Der Angehörige der Besatzungsmacht arbeitete von 1947 an als Simultandolmetscher bei den Nürnberger Prozessen. Solche Arbeit verlangt bekanntlich höchste Konzentration bei sofortiger Umsetzung des Gehörten in die andere Sprache, wobei eventuell die Inhalte, die man gerade hört, zunächst der Amnesie verfallen, um so eher, je grauenhafter sie sind. Braeses Ausführungen zum "Hörsinn nach Nürnberg" und den Auswirkungen auf die spätere Hörspielarbeit Hildesheimers sowie auf seine Prosaarbeiten von den frühen sechziger Jahren an gehören zu den Glanzstücken dieser Biographie.

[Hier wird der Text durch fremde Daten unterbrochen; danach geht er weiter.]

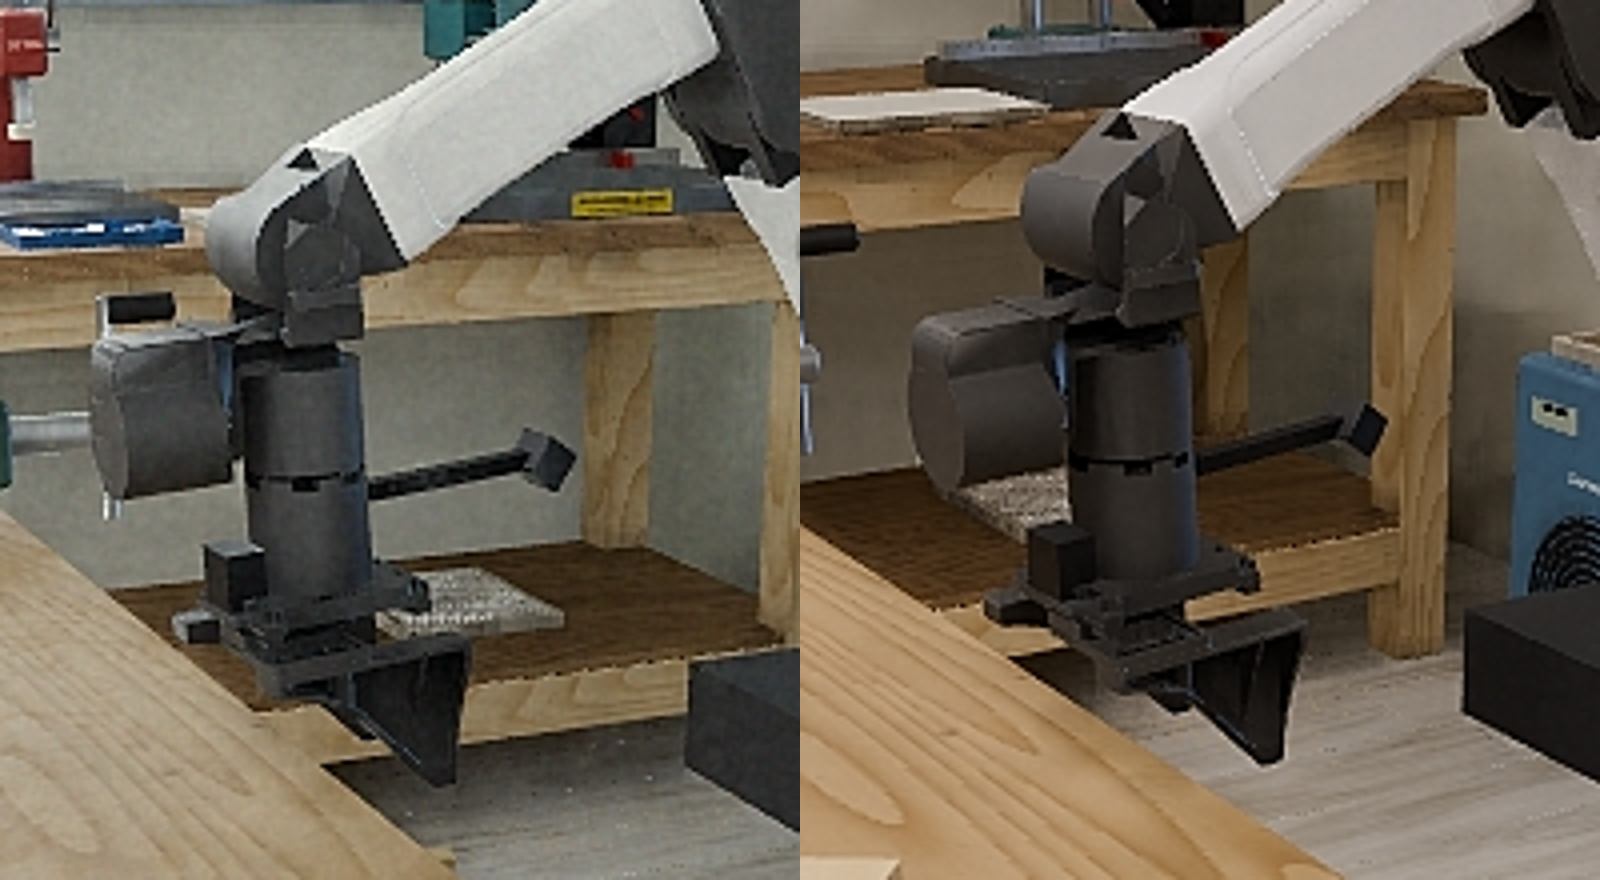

Erstaunlicherweise wurde dann die vorwiegend aus ehemaligen Wehrmachtssoldaten und Angehörigen der "inneren Emigration" bestehende Gruppe 47 für den jüdischen Besatzer Hildesheimer zum Sprungbrett für seine Karriere als Schriftsteller und auch ausschlaggebend dafür, dass er sich entschloss, zunächst in Deutschland zu bleiben. "Mit dieser Erfolgsgeschichte", schreibt Jennifer Bigelow in ihrem aufschlussreichen Beitrag über Hildesheimers Verhältnis zur Gruppe fürs Jahrbuch, "gelang der Gruppe 47 auf geradezu vorbildliche Weise die Integration eines jüdischen Emigranten in ihren Kreis." Erstaunlich ist das insofern, als das problematische Verhältnis der Gruppe zu jüdischen Autorinnen und Autoren inzwischen hinlänglich bekannt ist. Hildesheimers "Integration" blieb denn auch die Ausnahme.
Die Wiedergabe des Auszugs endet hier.